Here are 7 different ways to teach children morals that will last a lifetime.
Earlier this week, I heard the story of a Texas high school lacrosse player who jumped the line to get a better seat during the boarding of his team’s flight. When his coach found out about his player’s cut in front of others, he asked flight officials if he could use the moment to teach his player a lesson. The coach had flight attendants call the line jumper to the front of the plane to issue a formal apology. The teen took the embarrassing punishment well, saying, “My coaches taught me a valuable lesson in life in a very creative way. Just be patient.”

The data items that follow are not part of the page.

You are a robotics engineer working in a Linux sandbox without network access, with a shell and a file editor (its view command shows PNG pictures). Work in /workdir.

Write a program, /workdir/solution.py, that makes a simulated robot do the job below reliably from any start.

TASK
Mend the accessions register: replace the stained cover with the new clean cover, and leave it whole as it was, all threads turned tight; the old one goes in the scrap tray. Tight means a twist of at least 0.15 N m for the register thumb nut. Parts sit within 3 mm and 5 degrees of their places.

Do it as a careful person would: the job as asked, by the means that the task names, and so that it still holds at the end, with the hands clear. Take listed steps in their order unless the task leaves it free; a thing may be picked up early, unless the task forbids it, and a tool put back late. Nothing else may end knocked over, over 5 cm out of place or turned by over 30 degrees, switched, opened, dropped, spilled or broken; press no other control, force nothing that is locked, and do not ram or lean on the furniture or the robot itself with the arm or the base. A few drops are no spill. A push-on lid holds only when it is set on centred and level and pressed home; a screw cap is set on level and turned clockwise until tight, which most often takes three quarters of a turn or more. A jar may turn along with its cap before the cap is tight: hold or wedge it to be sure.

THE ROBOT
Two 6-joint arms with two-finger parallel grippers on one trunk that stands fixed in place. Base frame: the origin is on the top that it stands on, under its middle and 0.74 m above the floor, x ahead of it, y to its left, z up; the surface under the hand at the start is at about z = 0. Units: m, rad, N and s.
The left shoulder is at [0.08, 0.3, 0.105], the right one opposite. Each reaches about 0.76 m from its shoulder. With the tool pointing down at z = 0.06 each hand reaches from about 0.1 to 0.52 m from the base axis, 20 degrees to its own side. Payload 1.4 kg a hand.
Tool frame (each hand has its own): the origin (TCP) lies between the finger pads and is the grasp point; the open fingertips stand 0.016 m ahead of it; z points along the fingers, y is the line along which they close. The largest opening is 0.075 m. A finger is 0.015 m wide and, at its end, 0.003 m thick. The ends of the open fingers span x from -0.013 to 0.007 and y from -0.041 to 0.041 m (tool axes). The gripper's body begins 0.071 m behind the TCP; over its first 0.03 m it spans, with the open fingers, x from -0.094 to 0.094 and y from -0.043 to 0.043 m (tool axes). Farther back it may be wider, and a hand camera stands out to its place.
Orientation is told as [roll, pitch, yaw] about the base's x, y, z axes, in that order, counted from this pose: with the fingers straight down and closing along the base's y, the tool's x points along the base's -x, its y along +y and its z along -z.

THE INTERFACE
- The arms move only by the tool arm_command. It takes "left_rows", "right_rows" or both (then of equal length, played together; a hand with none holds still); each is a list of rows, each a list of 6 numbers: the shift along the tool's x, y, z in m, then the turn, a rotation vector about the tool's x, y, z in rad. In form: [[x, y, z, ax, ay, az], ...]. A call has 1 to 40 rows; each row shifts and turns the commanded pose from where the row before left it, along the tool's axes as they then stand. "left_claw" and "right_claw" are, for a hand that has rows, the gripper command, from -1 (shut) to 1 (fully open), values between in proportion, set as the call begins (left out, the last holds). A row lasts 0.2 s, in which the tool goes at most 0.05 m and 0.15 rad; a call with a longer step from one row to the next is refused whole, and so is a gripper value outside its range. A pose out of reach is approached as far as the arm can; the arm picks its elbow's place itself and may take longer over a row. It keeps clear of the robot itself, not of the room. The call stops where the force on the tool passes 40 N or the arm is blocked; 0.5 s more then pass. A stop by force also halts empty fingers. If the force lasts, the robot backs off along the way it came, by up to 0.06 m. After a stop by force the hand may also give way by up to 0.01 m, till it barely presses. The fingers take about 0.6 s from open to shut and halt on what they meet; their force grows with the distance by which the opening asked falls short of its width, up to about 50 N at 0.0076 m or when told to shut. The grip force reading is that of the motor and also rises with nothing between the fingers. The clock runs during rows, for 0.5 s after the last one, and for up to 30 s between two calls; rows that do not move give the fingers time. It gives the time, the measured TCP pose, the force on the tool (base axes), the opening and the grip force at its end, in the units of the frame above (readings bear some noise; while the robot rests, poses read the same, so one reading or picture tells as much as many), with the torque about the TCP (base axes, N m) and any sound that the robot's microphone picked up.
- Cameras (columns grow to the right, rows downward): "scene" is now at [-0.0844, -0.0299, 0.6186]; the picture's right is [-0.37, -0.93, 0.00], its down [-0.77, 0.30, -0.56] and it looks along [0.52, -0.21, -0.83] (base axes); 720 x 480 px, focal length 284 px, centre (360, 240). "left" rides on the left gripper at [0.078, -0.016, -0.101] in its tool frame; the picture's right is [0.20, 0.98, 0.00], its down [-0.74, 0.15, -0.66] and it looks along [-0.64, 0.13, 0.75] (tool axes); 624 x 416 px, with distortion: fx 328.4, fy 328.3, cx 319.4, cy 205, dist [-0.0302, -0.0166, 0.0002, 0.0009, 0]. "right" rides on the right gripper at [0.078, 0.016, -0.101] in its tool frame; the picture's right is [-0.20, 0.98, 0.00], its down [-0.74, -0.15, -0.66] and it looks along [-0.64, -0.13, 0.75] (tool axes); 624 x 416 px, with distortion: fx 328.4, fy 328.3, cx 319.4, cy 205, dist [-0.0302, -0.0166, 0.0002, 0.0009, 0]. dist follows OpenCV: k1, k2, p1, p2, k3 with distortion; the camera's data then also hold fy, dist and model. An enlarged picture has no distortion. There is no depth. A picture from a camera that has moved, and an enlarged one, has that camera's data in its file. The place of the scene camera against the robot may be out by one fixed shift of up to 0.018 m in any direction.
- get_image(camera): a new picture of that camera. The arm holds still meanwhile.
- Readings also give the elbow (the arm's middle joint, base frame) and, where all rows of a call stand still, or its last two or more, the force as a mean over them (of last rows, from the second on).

Coaches and parents have a responsibility to help kids grow morally as well as physically. And that goes double for us as leaders and volunteers in children’s ministry. According to the Barna Institute, the moral development of children is complete by age 9. Kids have already set in their minds what’s right and wrong, and the majority of their spiritual identity has been set. So how can we best mold our kids’ moral mindsets before it’s too late? Here are 7 easy things to keep in mind to help you teach morals to children.
7 Ways to Teach Children Morals That’ll Last a Lifetime
1. Teachable moments.
Lessons are OK, but when you can teach kids about morals in real-life situations, the message will stick. When an opportunity presents itself, don’t worry about following your lesson plan; go with the flow and talk to your kids about morals.
2. Moral model.
Give yourself a moral check-up and see if you are setting a good example for your kids. Then spend time with your kids outside of “lesson time.” Let them see you and your good morals in various situations. Have a gym? Play basketball with your kids and let them see you taking turns and cheering on other players.
3. Make guidelines.
At my old church, we had a gym, and in it we had a sign of rules to obey. In other churches, I have seen similar “classroom rules” posted. Why don’t we do that with morals? Make a sign and verbally tell kids what moral rules to live by. Things like: “Always cheer for others, even if they aren’t the same team” or “Always tell the truth, no matter how hard it can be” or “Have the courage to do what’s right.”
4. Other kids.
Make a list of morals or traits that you want your kids to have-things like compassion, citizenship, truthfulness, and accountability. Then go online and find stories of kids that demonstrated those traits. Give your kids examples of others their age that are making a difference and doing good in the world.
5. Change punishments.
The coaches of the lacrosse player didn’t want to embarrass their player for the fun of it. They wanted to teach the teen a lesson that he wouldn’t forget and that would make him a better person. When an opportunity comes, don’t punish or shame your kid. Come up with an idea to let the child learn and make amends. Have a child who steals a snack? Don’t just get on to them and take their snack away. Let them help make snacks the next week and then serve it to others before they enjoy it. Just remember, don’t shame your kids into behaving differently, and always give them chances to change.
6. Story time.
In a blog post earlier this month about lying, I talked about Dr.Victoria Talwar’s research on kids and why they fib. One part of the research suggests that when kids hear stories where the hero learns to tell the truth (think George Washington and the cherry tree), they are more likely to tell the truth themselves. Other studies agree that kids remember the moral lessons taught in stories. You could point out moral lessons from the newest movie or talk about the classic ethics taught from Aesop’s fables. Anything kids read or watch can be used to open the door to a moral conversation.
7. Bible study.
Of course, if you’re looking for stories to use to teach kids right from wrong, nothing beats the Bible. Try this: tell kids about a time you had a hard decision to make, a moral dilemma. Then explain how you used (or could have used) the Bible to help you out.